I have seen a few "N" prefixes on B&H clarinets, mostly from the 50s, and have a theory that it signified some small "modification" from standard.
One I have has a special link between the C#/G# key to close the LH ring 2 key and enable a clever Db-Eb trill. It has no negative features that I can see and wonder why B&H didn't incorporate it into standard practice.

My first clarinet was an brand new Emperor #85xxx from 1953. This instrument was an EXACT copy of the Imperial, even down to the forging marks on many keys, and the clarinet was fitted with rod screws throughout, not a point screw in sight.
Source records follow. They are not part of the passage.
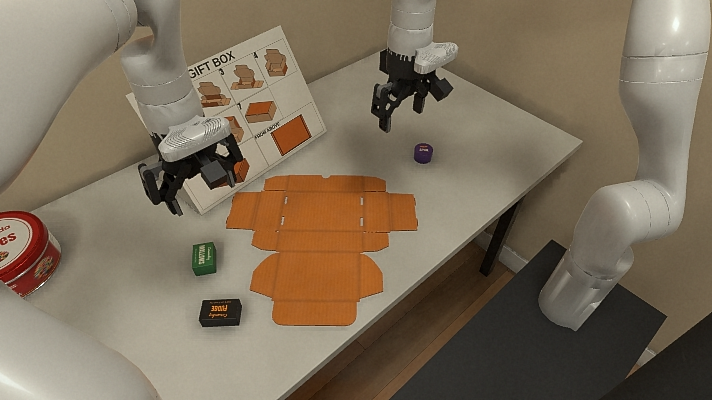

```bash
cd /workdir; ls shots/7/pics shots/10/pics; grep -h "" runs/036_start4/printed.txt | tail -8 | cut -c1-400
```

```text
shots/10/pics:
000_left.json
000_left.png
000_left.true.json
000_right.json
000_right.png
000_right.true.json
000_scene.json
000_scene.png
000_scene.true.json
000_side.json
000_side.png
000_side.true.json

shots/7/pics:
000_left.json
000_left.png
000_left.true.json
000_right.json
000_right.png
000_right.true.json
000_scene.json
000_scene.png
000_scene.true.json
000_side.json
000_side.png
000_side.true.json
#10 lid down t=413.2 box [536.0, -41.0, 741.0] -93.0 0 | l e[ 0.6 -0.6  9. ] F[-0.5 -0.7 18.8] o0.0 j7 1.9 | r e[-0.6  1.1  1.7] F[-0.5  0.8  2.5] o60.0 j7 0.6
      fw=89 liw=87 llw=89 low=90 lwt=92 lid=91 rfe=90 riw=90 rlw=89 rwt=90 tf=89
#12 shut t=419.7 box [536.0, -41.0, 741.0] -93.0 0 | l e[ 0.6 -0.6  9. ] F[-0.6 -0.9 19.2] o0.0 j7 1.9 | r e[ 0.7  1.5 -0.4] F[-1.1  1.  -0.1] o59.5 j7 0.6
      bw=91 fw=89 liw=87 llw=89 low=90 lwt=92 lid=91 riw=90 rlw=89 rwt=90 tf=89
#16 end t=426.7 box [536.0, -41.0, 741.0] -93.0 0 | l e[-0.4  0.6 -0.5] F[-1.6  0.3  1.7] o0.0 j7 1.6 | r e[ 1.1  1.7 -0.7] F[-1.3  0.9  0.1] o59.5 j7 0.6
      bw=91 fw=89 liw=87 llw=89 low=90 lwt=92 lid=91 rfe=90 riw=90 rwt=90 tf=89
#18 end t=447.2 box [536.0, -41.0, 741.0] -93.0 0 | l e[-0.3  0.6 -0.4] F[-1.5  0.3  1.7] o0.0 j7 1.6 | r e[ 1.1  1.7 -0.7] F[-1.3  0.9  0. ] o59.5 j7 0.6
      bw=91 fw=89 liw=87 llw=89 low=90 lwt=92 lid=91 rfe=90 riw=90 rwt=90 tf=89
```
This was exactly what the Imperials had (in common with the 1010s) for a few years during the 1950s until B&H reverted to fitting point screws again. I suspect the reason was that Imperials were widely used in military bands, where they suffered a harder life. Knocking a key with a point screw caused minimal problems and was easy to fix. Bend a key fitted with rods and it will almost invariably bind, and also be harder to repair.

The only difference between that Emperor and an Imperial of same vintage I possessed, was in the key plating, Nickle vs Silver. Plus, although my warranty card was signed off by Bryan Manton-Myatt, I suspect he did rather more fine tuning work on the Imperials. The cost difference was £30 vs £55 in 1954.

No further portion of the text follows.